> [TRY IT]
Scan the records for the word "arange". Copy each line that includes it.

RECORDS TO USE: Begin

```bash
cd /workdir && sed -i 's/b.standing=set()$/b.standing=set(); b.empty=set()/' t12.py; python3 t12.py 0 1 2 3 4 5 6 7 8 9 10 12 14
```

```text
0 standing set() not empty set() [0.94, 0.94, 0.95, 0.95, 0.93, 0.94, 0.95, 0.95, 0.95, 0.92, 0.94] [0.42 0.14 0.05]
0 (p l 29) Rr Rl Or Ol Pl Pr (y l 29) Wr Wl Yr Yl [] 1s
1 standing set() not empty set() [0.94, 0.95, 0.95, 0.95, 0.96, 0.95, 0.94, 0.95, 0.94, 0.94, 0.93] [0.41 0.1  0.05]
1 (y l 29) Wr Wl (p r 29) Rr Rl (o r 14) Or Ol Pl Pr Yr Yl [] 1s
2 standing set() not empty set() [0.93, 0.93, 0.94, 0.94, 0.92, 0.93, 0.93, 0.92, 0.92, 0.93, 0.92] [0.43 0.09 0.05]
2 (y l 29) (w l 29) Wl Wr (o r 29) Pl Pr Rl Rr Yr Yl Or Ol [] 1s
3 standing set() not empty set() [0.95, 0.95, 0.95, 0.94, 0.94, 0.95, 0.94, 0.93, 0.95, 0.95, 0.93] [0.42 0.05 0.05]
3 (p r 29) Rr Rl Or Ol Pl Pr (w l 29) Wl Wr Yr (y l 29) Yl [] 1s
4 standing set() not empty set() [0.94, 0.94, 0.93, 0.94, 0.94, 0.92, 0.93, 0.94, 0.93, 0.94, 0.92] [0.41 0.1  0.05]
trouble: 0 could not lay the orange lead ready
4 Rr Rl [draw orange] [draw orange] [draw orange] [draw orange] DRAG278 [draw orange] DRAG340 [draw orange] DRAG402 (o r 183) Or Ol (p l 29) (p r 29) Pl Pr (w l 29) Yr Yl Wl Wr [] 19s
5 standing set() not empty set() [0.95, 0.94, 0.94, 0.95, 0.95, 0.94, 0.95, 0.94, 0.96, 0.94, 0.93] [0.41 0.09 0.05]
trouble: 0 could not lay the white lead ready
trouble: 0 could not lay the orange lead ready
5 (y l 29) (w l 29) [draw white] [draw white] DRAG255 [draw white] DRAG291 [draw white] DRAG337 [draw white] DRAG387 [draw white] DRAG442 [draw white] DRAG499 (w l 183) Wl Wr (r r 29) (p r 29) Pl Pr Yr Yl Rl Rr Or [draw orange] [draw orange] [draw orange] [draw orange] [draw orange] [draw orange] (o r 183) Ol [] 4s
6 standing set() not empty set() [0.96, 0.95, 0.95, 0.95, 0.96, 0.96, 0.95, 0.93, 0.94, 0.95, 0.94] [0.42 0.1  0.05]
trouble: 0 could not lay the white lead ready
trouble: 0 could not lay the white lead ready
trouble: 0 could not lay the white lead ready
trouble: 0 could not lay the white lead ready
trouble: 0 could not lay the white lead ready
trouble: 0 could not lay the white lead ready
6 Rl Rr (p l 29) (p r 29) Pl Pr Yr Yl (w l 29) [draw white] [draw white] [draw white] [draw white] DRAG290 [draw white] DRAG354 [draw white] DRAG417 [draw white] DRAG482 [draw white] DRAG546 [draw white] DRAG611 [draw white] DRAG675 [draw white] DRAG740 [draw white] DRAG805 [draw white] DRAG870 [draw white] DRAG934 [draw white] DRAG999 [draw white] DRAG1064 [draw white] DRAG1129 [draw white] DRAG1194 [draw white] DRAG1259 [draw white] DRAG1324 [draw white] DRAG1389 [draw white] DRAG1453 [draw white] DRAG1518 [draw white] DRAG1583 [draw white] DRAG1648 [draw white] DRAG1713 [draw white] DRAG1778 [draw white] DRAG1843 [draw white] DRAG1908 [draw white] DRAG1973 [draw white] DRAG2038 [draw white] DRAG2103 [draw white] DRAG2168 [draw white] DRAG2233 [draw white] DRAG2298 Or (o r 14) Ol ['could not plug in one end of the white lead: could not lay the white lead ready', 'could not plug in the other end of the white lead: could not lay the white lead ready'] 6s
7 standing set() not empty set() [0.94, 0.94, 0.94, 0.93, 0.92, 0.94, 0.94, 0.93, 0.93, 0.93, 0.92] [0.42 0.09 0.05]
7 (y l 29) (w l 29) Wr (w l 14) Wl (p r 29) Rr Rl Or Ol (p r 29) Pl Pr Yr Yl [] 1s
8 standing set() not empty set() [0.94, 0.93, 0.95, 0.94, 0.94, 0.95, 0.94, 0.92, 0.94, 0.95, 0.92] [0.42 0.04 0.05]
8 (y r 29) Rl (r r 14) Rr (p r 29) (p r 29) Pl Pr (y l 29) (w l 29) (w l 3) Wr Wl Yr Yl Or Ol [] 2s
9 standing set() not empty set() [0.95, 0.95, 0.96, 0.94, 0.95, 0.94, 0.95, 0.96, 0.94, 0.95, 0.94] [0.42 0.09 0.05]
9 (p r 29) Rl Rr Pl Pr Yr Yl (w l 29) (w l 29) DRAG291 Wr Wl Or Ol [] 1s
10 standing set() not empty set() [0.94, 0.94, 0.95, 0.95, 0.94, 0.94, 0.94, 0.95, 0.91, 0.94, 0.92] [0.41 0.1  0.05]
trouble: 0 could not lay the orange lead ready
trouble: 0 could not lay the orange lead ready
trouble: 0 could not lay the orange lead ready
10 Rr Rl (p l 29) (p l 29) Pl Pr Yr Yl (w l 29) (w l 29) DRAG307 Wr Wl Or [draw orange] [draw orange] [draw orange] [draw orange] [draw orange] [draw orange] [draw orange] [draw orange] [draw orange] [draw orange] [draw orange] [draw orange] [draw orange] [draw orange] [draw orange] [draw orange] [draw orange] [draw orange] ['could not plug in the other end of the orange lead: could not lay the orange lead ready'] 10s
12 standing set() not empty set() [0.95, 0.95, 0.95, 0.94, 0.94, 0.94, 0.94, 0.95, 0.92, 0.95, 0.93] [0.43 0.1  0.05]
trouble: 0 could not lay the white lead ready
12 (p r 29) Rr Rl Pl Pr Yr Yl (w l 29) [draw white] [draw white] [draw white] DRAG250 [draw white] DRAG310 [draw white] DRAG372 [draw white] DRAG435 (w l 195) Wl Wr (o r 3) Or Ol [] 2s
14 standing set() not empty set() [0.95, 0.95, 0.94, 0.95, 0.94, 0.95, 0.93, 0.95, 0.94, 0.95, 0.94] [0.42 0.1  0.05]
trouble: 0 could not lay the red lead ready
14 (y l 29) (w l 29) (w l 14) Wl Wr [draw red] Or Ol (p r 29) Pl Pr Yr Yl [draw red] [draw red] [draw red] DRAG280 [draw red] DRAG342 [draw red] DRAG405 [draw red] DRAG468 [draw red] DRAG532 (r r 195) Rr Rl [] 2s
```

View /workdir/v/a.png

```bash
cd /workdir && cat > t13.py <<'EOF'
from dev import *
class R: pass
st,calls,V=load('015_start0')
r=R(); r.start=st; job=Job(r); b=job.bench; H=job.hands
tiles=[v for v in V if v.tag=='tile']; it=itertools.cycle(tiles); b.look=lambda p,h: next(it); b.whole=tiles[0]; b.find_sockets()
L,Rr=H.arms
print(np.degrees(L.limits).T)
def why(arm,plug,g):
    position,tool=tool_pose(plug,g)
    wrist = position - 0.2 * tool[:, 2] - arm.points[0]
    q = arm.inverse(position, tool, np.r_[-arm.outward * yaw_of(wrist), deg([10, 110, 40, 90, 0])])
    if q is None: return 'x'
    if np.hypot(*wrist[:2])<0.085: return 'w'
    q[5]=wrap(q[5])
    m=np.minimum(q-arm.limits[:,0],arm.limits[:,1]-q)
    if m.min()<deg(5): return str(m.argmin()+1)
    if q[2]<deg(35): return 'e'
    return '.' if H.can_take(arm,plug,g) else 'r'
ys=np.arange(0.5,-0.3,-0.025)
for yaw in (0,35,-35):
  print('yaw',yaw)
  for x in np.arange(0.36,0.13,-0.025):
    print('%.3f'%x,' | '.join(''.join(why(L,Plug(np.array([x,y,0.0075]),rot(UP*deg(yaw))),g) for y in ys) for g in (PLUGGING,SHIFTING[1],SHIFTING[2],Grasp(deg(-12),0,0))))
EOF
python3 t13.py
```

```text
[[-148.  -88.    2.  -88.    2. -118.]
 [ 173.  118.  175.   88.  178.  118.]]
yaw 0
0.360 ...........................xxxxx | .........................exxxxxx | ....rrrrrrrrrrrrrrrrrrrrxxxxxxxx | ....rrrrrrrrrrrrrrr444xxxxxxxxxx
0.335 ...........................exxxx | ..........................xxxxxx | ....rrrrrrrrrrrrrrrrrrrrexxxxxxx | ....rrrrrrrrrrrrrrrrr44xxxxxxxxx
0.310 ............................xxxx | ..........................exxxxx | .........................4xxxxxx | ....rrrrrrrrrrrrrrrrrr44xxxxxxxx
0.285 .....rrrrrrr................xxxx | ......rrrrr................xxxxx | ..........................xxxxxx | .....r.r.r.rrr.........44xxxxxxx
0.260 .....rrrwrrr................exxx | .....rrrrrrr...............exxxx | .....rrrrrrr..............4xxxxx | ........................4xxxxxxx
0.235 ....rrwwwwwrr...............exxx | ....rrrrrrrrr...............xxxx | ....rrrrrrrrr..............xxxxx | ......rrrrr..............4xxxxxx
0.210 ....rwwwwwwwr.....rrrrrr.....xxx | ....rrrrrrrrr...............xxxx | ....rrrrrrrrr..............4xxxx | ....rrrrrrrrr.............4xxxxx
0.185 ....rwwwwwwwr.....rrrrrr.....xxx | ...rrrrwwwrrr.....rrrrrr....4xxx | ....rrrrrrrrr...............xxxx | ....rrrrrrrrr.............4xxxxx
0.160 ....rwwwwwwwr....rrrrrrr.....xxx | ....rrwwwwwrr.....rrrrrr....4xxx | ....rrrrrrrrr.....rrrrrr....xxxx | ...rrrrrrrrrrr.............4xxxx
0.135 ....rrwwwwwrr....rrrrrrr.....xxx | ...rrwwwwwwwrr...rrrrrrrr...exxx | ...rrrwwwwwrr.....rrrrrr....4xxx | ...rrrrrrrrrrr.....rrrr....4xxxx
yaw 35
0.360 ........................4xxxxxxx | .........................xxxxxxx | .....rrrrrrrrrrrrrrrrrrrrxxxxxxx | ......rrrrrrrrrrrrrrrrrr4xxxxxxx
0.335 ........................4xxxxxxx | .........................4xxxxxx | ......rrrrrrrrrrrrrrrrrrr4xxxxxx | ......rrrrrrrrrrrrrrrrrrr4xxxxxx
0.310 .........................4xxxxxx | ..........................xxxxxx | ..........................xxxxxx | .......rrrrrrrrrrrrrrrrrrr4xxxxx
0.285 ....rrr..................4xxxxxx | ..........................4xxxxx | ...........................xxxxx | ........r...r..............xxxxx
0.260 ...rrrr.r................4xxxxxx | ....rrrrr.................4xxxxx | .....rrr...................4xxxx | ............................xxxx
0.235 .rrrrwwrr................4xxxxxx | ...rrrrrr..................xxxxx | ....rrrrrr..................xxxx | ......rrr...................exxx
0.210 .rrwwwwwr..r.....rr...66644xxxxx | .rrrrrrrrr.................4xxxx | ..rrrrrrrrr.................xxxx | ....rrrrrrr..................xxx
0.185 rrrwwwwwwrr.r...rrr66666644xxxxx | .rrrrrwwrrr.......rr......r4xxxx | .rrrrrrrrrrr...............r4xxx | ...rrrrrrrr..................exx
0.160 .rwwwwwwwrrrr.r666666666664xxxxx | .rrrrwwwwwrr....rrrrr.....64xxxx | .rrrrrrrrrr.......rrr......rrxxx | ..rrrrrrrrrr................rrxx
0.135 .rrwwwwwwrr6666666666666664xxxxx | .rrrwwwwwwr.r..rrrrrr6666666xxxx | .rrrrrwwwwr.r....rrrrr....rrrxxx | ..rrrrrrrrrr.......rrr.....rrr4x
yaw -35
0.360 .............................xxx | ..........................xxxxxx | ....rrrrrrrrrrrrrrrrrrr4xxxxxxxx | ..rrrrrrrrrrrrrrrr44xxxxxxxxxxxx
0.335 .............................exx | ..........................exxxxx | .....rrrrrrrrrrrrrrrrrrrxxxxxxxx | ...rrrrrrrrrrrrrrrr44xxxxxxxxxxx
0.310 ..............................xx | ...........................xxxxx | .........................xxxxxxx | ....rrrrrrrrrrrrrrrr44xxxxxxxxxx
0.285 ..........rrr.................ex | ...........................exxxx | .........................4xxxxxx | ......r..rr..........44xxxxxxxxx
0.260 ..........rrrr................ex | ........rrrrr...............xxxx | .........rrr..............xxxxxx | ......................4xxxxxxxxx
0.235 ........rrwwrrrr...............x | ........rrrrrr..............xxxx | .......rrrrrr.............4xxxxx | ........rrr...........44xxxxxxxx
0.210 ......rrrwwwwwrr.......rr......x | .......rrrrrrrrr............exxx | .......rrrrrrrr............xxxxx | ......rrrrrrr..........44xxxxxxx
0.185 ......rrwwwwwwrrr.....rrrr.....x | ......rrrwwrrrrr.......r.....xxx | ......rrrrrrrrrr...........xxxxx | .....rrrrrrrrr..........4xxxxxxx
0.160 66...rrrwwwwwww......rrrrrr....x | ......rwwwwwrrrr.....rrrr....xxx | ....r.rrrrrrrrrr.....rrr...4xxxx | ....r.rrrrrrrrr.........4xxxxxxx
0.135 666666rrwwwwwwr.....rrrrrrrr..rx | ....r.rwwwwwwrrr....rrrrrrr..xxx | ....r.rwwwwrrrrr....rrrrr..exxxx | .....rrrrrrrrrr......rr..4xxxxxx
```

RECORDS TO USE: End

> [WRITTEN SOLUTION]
ys=np.arange(0.5,-0.3,-0.025)
  for x in np.arange(0.36,0.13,-0.025):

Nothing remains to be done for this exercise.